The Giant’s Causeway has become a symbol for Northern Ireland, demonstrating its significance to the area and its people. The World Heritage Site is intrinsically connected to communities and culture. It boasts an intangible heritage of myths, stories and folklore, alongside built and maritime heritage.
The Story of Finn McCool
Local communities used stories to explain the curious appearance of the Causeway Stones long before the site’s geological origins were known. The most well-known story is that of Finn Mac Cool, or Fionn Mac Cumhaill; this story was first documented by Irish monks in the Medieval period but could be much older.
According to the tale, Finn Mac Cool created the Causeway so that he could reach Scotland and fight his rival, the Scottish giant Benandonner. Finn saw Benandonner in the distance and realised he was much bigger than he had expected, so he fled back home along the causeway, losing a boot along the way and telling his wife Oonagh everything upon his return. However, Benandonner used the causeway to bring the fight to Finn and on reaching Finn’s house he knocked the door and demanded to fight.
Oonagh told Finn to pretend he was asleep and covered him in a blanket. She told Benandonner that Finn was out, and the sleeping Finn was their child Oisin. Benandonner took one look at the enormous baby and feared what size his father must then be. Benandonner fled back to Scotland tearing up the Causeway as he went so that Finn could not follow him, leaving only its remnants at the Giant’s Causeway and at Fingal’s Cave on the Scottish island of Staffa.
Various spots in the WHS, such as the Giant’s Boot, Giant’s Organ and Giant’s Harp, are linked to this tale of Finn Mac Cool.
Stories featuring Finn and other giants are also included in the folklore of other sites within the Causeway Coast and Glens area – see CCGHT’s Mythological Landscape of the Glens of Antrim publication for some examples.
Finn McCool and Bennandonner (National Trust video)
The Giant’s Causeway WHS extends into the marine area and so also includes what is arguably Northern Ireland’s most impressive Historic Wreck Site – the wreck of the Spanish Galleass La Girona.
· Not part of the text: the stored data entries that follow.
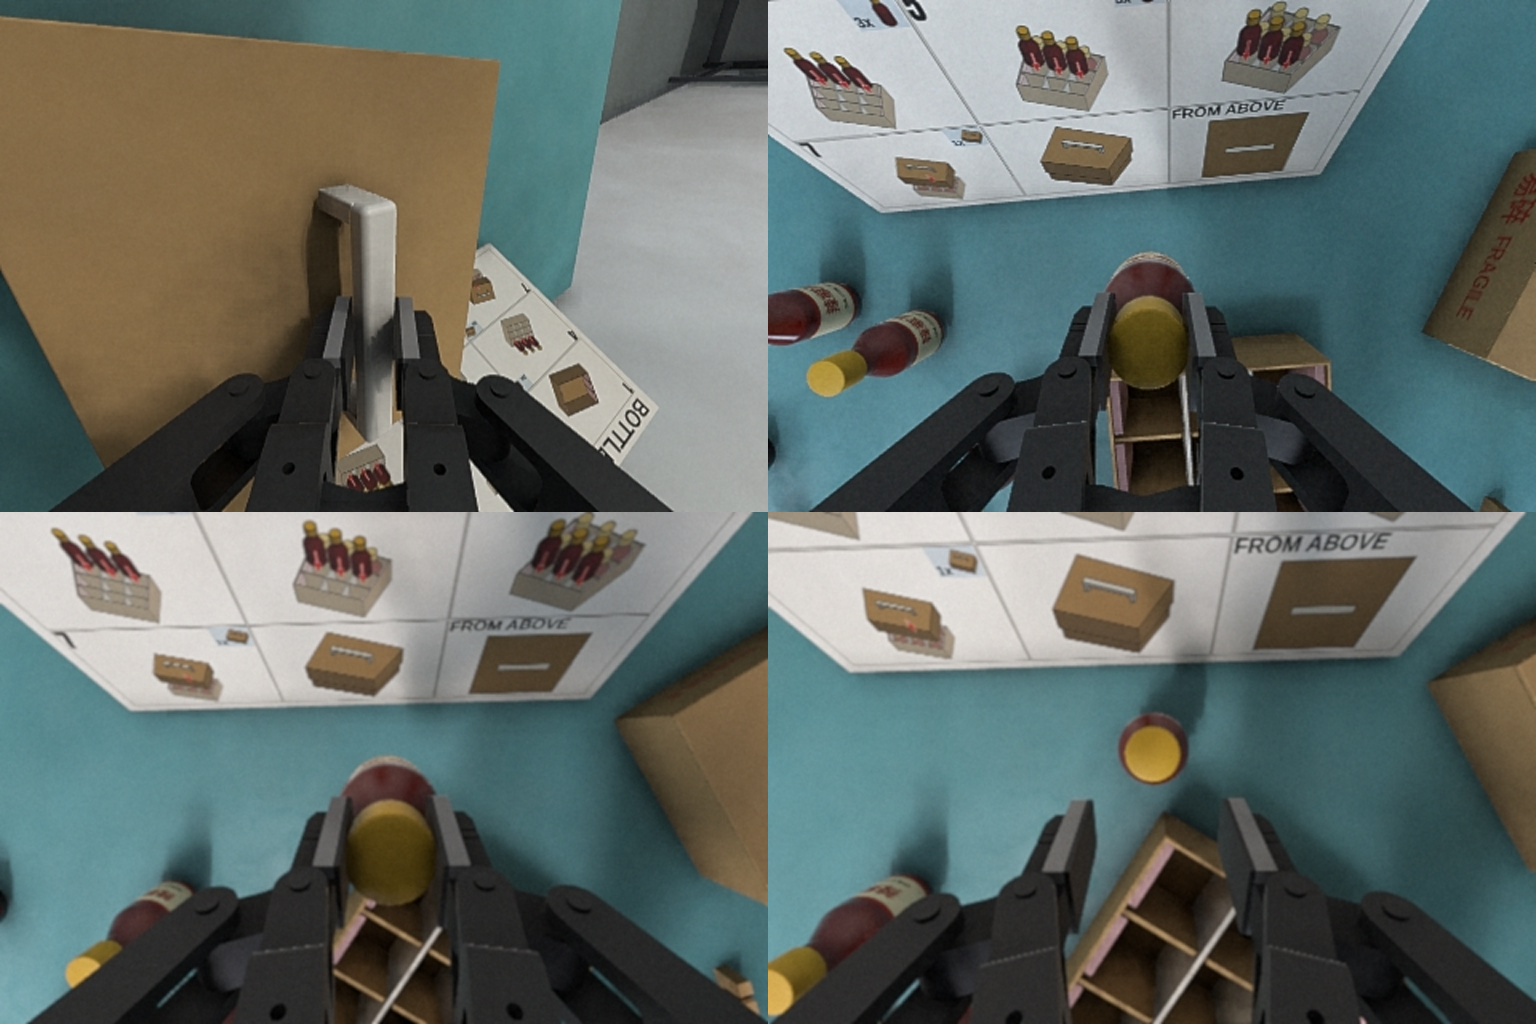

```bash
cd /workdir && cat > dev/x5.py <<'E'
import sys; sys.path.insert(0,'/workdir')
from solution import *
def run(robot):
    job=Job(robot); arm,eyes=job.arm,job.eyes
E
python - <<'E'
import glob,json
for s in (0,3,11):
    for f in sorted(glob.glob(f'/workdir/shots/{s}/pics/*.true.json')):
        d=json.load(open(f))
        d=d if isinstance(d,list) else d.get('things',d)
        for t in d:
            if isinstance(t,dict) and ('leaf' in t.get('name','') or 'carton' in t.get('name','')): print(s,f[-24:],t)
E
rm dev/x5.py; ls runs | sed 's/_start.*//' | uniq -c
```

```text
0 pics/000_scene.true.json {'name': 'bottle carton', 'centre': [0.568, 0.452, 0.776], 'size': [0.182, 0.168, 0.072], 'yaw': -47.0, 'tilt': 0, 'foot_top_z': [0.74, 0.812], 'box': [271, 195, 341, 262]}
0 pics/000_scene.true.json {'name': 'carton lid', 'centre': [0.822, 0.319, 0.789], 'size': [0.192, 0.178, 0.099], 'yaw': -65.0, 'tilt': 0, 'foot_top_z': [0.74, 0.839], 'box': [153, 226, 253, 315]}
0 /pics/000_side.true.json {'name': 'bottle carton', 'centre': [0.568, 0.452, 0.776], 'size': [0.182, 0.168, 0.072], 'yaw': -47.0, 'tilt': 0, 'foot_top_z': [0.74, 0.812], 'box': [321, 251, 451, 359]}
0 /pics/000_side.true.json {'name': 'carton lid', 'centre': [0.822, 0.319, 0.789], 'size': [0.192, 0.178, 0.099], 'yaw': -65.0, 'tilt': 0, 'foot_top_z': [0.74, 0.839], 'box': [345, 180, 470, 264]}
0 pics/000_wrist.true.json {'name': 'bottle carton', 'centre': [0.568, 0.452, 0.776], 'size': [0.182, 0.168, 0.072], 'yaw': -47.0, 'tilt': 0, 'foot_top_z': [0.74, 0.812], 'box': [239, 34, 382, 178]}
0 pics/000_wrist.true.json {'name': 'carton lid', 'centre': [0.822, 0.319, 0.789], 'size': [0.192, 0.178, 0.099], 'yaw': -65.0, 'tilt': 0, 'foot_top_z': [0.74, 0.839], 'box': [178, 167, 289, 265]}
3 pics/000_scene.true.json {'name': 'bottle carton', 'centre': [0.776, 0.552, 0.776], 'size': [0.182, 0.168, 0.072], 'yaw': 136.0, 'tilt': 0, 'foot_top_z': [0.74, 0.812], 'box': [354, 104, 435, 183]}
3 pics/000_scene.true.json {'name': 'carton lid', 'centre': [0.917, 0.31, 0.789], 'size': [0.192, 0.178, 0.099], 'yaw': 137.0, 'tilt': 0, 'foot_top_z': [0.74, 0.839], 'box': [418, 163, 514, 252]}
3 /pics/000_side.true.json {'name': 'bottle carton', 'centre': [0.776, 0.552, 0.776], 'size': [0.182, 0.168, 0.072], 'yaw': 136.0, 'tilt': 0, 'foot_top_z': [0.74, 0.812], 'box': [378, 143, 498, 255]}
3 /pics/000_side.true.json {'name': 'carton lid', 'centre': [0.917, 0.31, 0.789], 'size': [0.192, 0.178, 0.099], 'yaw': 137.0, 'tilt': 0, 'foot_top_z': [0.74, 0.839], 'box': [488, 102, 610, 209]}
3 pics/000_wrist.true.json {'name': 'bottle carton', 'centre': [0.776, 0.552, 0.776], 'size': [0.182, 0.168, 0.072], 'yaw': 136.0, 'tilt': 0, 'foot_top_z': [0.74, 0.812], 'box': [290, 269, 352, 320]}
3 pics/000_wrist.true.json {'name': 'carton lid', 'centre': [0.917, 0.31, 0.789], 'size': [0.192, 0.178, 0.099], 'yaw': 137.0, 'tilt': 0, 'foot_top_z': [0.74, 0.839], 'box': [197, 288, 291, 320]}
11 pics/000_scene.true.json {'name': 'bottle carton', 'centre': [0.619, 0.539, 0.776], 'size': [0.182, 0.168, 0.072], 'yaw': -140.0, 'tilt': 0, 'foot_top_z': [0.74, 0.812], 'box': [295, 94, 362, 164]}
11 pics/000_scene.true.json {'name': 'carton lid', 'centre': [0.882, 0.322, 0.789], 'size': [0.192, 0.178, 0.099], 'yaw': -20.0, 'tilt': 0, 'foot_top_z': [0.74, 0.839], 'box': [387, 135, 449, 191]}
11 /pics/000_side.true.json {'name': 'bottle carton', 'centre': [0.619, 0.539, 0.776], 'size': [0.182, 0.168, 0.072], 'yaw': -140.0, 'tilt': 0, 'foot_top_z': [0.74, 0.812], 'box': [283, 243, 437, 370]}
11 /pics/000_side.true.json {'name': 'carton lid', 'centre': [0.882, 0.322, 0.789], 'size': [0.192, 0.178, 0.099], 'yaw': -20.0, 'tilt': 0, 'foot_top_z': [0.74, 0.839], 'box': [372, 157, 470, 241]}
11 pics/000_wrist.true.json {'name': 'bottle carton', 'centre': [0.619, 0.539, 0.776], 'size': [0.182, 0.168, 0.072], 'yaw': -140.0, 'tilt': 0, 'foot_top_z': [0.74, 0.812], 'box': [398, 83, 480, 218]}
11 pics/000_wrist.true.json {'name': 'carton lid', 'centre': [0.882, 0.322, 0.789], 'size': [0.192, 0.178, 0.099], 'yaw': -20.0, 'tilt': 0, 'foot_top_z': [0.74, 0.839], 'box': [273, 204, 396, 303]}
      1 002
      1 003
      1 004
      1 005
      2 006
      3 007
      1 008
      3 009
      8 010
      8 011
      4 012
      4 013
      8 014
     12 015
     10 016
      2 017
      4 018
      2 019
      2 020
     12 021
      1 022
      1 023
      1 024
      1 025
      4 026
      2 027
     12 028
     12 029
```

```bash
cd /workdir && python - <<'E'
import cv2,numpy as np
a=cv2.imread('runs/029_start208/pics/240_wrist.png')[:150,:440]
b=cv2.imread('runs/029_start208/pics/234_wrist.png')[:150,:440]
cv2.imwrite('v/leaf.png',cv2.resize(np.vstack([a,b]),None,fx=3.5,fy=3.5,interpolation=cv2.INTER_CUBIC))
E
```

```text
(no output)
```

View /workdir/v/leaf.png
The ship was a part of the Spanish Armada sent by King Phillip II of Spain to invade England in 1588. This naval attack was famously rendered a disaster by bad weather, with the Spanish fleet forced to attempt a lengthy retreat. Several Armada vessels sank off the coast of Ireland while attempting to return to the Iberian peninsula – including the Girona. It sank on 26th October 1588, off Lacada Point. Of 1300 souls on board only 10 people are recorded to have survived the tragedy. A memorial to the victims of the tragedy is located in the nearby bay of Port Na Spaniagh.
Items were recovered from the wreck in the late 1960s by Robert Sténuit, and these treasures can now be seen at the Ulster Museum. The wreck is now designated under the Protection of Wrecks Act 1973 and it is illegal to dive at this site without a licence.
The Giant’s Causeway has been a popular tourist attraction since the 18th century and even featured in early Irish tourist guidebooks of the period. The first Causeway Hotel was built in 1836 and was followed by Kane’s Royal Hotel in the 1860s. Locals would derive income from the site, working as tour guides and selling souvenirs, crafts and ephemera at the stones.
Tourism to the Causeway Coast was boosted with the arrival of the railway to nearby Portrush in the 1850s. In 1887, the world’s first hydroelectric tramway was extended to the Causeway from Bushmills – the tramway closed in 1949.